5. Blocking of Il‐6 abrogates the PC‐dampening effect of inf‐CM on 2P‐CF. Cells were treated for 24 h in starvation medium (control), inf‐CM, or co‐CM in the presence of antagonistic Il‐6 antibody or isotype control (5 μg/ml each). Error bars represent standard deviation.

Data information: (B, E) Significance values were determined by two‐tailed unpaired t‐tests (n = 5; *p < 0.05, **p < 10^−2, ***p < 10⁻³, ****p < 10⁻⁴).

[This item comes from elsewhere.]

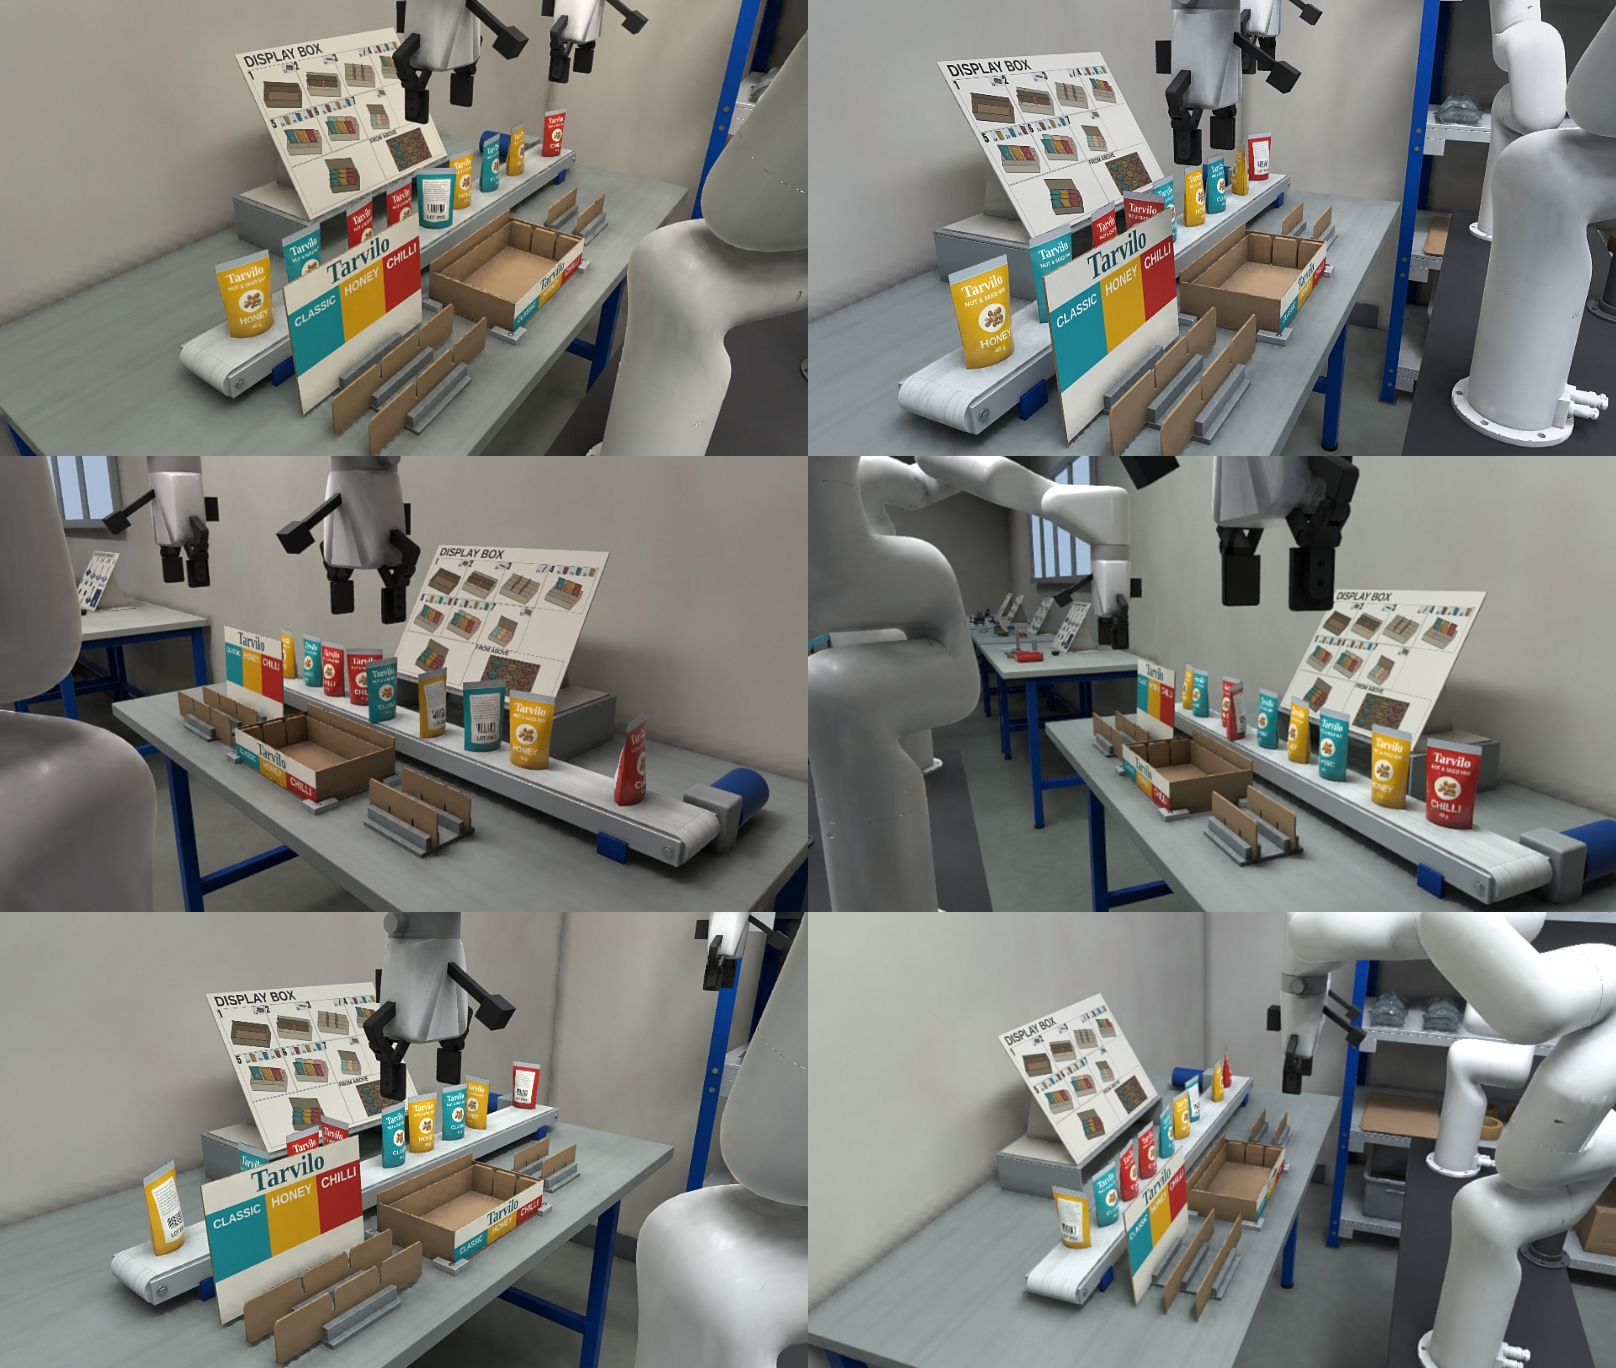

Figure EV4. Low passage primary colonic fibroblast (CF) cultures plus starvation mimic the in vivo proportion of PC on CF in an intact colon

CF were isolated from control and ColVIcre‐Ift88 ^flx/flx mice as described in the Materials and Methods section, passed twice (2P‐CF) at days 5–7 and 9–11, and exposed to starvation at day 15 after isolation for indicated time points.

1. Representative images of primary CF isolated from Ift88 ^flx/flx and ColVIcre‐Ift88 ^flx/flx mice starved 24 h (right panels) or not (left panels) to induce primary cilia expression. Primary cilia were stained with Arl13b (in green) and nuclei with DAPI (in blue). Scale bars represent 20 μm.

2. Kinetics of PC presence at different time points upon induction of starvation. CF cultures were isolated from distinct animals (n = 3 for each time point). Error bars represent standard deviation. *p < 0.05, **p < 0.01, ****p < 10⁻⁴ by two‐tailed unpaired t‐test.

Figure 7. Decreased number of primary cilia in tumoral tissues of CRC patients compared with peritumoral regions

1. A

   Representative image of vimentin⁺ fibroblasts (in green) expressing PC (identified using Arl13b, in red) in a normal colon. Nuclei were stained with DAPI (in blue). Most PC are detected on vimentin⁺ cells (arrow), and few on vimentin‐negative epithelial cells (arrowhead). Scale bars represent 50 μm in the upper and 10 μm in the lower panel.

2. B, C

   Quantitative analysis of PC presence on tumoral and peritumoral regions of colons from CRC patients (n = 28) at tumor (T) stages 1–4. The panels represent the quantification of PC expression (B) of vimentin^positive cells per mm² and (C) per vimentin^positive cells as an arbitrary unit (AU, see Materials and Methods). Data are presented as Box‐and‐whisker plots. The box plot shows the median (inside line), 25–75 percentiles (box bottom to top), and the Whiskers connect the minimum and the maximum values to the Box. *p < 0.05, **p < 0.01, ***p < 10⁻³, ****p < 10⁻⁴ by two‐tailed unpaired t‐test. Images were acquired on an Andor Dragonfly Spinning Disk Confocal microscope and analyzed with the Imaris software. Quantification of PC and Vimentin⁺ fibroblasts was done on at least five random fields (about 1 mm² each) per sample using ImageJ software.

Figure EV5. Stage I CRC tumors display the decreased number of PC

1. A, B

   Representative images of the tissue of a stage I CRC patient showing the decreased number of primary cilia in tumoral (A) versus peritumoral (B) tissues. PC are indicated by arrows in vimentin^positive fibroblasts and stars in vimentin^low endothelial cells with elongated nucleus. Arrowheads indicate vimentin^negative epithelial cells. Scale bars represent 50 and 10 μm in the upper and lower panel, respectively.

Figure 8. Loss of PC amplifies colonic inflammation

DSS is toxic to the mucosal epithelial cells specifically in the colon, but not genotoxic, leading to the destruction of the mucosal barrier. Our data suggest that the initial inflammation caused by bacteria penetrating the mucosal barrier is promoted by an amplification loop between PC loss and IL‐6 production. This circuit appears to be enhanced in mice deficient for PC.